НАШЕ ПУТЕШЕСТВИЕ С ЖЕНОЙ В СССР Июнь – июль 1935 года
5 июля, пятница. – В одиннадцать часов утра меня приехала навестить семья Липиных1, с которой уже долгие годы я состою в переписке (мои маленькие «осетры»). Их одиннадцать человек: мать, сын с бургундским носом, дочь, специально для этого вернувшаяся сегодня утром из Крыма; в числе прочих – друзья, среди них одна молодая женщина, бывшая в составе Челюскинской экспедиции в качестве биолога, один студент-солдат (служба в армии продолжается два месяца плюс некоторое количество часов в месяц в течение какого-то времени), еще студенты – кто биолог, кто химик, кто геолог, кто физик. Липины занимаются гидробиологией и уже заразились малярией. Все они веселы, деятельны, очень дружны между собой: они каждую неделю собираются, танцуют, поют, сочиняют стихи. Самому старшему двадцать два года. Они не красавцы, но симпатичны, являют собой пример счастливой трудящейся молодежи. Мама не менее молода духом. Мы разговариваем в маленькой беседке в глубине парка над Москвой-рекой. Тяжелый комбайн косит высокую траву на лугу на другом берегу реки. Стая грачей галдит, следуя за ним. На мой вопрос, бывали ли они здесь, мама Липина ответила мне, что нет. Зная, что они большие любители прогулок, а эта местность находится у самого въезда в Москву, я сделал вывод, что всем известно, что это запретная зона.

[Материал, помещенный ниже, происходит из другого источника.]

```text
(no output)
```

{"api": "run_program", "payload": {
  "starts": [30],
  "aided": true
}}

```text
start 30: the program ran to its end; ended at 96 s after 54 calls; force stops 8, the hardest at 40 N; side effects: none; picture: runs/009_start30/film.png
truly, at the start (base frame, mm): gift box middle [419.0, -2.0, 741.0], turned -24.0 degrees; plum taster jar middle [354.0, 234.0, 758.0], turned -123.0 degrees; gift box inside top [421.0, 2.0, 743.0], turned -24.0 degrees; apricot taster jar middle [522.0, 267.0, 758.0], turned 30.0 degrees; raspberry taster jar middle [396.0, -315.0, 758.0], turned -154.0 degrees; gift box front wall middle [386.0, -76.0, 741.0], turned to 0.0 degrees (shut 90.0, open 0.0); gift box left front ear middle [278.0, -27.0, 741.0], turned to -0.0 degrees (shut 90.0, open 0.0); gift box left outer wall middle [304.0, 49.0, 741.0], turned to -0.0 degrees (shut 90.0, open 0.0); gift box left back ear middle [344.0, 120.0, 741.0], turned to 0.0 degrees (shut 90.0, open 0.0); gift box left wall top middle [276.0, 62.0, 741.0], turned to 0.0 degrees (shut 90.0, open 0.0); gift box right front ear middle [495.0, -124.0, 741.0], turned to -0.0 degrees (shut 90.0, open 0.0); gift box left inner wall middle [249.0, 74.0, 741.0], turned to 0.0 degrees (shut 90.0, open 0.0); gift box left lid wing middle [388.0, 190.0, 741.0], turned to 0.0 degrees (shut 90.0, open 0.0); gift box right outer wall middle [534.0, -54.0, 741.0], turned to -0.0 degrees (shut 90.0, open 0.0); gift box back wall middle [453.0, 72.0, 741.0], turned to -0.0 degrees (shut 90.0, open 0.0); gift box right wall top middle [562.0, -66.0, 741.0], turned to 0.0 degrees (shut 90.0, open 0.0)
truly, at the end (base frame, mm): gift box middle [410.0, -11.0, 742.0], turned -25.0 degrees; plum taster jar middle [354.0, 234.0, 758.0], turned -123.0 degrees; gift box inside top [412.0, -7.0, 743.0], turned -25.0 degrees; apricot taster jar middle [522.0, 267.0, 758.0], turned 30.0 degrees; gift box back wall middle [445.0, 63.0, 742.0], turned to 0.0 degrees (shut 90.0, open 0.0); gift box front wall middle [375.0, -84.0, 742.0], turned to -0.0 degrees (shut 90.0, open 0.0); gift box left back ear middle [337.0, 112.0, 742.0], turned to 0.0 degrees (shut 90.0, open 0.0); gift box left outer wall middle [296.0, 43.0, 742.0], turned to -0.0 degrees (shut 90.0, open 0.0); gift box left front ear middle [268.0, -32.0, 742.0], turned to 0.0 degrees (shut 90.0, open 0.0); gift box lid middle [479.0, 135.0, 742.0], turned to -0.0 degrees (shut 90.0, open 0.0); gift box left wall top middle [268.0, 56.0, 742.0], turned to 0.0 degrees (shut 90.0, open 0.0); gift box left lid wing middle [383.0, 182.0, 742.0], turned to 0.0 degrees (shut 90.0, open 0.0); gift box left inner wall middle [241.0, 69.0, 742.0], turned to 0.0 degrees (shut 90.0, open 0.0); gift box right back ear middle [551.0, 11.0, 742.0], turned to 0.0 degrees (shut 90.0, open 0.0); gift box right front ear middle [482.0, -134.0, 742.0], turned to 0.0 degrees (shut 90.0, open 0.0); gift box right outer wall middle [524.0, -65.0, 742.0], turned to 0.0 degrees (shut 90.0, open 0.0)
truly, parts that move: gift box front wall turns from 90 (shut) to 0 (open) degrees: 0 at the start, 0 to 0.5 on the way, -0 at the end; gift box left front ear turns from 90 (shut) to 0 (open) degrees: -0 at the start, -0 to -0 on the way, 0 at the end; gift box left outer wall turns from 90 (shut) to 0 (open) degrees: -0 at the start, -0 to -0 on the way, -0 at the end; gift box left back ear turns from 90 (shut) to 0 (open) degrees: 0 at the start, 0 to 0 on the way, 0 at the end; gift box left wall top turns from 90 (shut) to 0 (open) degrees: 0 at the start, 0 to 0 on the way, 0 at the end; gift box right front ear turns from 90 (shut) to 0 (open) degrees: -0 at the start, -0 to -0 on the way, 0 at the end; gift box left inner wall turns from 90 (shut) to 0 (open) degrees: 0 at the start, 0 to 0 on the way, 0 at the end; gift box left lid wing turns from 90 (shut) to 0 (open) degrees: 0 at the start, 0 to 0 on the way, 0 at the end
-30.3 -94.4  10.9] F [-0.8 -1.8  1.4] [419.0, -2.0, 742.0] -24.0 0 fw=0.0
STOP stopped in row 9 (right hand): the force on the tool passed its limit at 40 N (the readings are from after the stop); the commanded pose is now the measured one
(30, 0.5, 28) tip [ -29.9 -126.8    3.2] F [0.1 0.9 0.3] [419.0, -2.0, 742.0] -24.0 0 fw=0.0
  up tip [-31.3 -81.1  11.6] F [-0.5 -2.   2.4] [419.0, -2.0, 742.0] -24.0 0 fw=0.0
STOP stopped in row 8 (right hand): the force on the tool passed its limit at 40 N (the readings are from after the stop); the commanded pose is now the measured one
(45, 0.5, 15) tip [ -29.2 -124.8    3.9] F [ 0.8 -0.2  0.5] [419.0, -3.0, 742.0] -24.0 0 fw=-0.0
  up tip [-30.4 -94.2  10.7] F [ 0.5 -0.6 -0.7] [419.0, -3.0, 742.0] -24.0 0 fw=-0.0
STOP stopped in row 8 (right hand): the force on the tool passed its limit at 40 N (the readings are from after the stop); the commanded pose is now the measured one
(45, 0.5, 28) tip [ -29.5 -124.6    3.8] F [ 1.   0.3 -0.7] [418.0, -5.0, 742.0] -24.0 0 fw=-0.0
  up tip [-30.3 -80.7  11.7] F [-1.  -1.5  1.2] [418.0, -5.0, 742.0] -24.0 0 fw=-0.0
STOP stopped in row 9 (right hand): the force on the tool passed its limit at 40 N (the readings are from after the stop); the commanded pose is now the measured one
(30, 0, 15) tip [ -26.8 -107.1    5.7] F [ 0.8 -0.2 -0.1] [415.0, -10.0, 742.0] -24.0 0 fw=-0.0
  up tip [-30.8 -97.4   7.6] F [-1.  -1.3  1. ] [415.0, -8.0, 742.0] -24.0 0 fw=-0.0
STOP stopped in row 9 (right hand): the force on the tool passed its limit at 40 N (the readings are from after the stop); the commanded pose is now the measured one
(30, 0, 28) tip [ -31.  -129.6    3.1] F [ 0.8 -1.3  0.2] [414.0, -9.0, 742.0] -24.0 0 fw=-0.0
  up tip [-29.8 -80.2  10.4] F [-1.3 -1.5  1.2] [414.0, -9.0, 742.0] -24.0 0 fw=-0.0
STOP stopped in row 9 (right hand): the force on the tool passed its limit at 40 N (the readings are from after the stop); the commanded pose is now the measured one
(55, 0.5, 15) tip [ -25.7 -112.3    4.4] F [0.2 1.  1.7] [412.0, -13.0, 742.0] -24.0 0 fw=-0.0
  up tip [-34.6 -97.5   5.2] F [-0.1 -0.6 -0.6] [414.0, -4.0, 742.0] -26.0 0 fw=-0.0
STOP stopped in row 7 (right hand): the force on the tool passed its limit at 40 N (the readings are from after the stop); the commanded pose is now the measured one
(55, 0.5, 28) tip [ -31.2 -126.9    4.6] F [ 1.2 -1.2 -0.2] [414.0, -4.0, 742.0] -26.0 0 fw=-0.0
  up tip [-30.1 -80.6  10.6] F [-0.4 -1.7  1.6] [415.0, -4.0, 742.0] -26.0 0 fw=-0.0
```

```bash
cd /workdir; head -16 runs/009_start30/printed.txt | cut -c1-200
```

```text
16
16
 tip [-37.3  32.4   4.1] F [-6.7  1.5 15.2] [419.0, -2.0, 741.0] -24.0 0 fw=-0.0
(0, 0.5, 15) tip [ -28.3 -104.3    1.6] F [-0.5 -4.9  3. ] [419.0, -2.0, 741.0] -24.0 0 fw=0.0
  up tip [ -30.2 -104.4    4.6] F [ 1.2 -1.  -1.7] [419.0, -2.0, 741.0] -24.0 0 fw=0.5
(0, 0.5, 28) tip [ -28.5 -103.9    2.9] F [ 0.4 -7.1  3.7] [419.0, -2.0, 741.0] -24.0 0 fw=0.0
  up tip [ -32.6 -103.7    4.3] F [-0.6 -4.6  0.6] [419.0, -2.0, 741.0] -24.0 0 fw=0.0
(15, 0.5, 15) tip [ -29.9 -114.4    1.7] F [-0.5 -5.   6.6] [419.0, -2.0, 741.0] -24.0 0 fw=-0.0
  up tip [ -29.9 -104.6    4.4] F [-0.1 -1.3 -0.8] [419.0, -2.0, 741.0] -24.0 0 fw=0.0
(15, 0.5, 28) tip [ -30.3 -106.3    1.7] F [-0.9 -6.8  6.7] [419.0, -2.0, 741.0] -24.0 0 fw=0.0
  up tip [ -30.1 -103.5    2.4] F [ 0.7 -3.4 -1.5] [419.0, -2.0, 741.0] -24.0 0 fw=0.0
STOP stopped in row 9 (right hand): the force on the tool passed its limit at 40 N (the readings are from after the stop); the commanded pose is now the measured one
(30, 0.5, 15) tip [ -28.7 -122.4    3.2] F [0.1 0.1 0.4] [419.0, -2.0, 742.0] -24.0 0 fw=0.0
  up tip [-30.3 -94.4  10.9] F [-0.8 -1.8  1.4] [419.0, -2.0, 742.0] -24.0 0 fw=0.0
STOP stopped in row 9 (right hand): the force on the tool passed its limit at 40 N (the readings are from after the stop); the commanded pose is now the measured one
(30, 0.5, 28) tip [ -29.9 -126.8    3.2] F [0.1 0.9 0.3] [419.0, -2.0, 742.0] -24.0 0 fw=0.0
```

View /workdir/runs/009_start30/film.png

Затем меня зовут к Горькому на встречу с делегацией палехских мастеров. Они возвращаются из полуторамесячной поездки в Туркестан и Армению, везут оттуда альбом прекрасных рисунков, сделанных на основании изучения рукописей и архитектурного декорума. (В этих рисунках я узнаю некоторые мотивы, очень характерные для палехских композиций, в частности изображения лошади.) Трое или четверо из них заслуженные мастера, председатели артели, и еще несколько человек, совсем молодых. Они дарят мне экземпляр прекрасной, великолепно иллюстрированной книги «Слово о полку Игореве» (это их первый опыт создания цветной иллюстрированной книги). Я предпочитаю их работы по лаку. Маше дарят лакированную шкатулку. Палех – село близ Владимира. Их там семьдесят или восемьдесят мастеров, у каждого своя собственная мастерская. В 1922 – 1923 годах их стиль претерпел революцию. Уже в течение нескольких лет среди них работают и женщины. У них есть прекрасный музей, не очень полная художественная библиотека. Чувствуется, что их объединяет дух профессиональной гордости и солидарности. Они просят Горького повлиять на лучшего их художника Корина 2, чтобы он перестал пить. Горький ответил шутливо, что он сделает это скрепя сердце, потому что сам пьет. Старики улыбаются. Но молодежь Палеха очень строга на вид. Они напоминают мастеров-ремесленников старой Фландрии. В их числе находится человек с худым, изможденным лицом, приславший мне несколько лет назад лакированную шкатулку с надписью в стиле художника XV века.

После обеда, во второй половине дня, меня стало тошнить, была желудочная колика. Пришлось провести остаток дня в своей комнате. Навалилась страшная усталость, и я не понимаю, почему меня продолжают преследовать просьбами совершить путешествие по Волге вместе с Горьким. Я хочу только отдыха.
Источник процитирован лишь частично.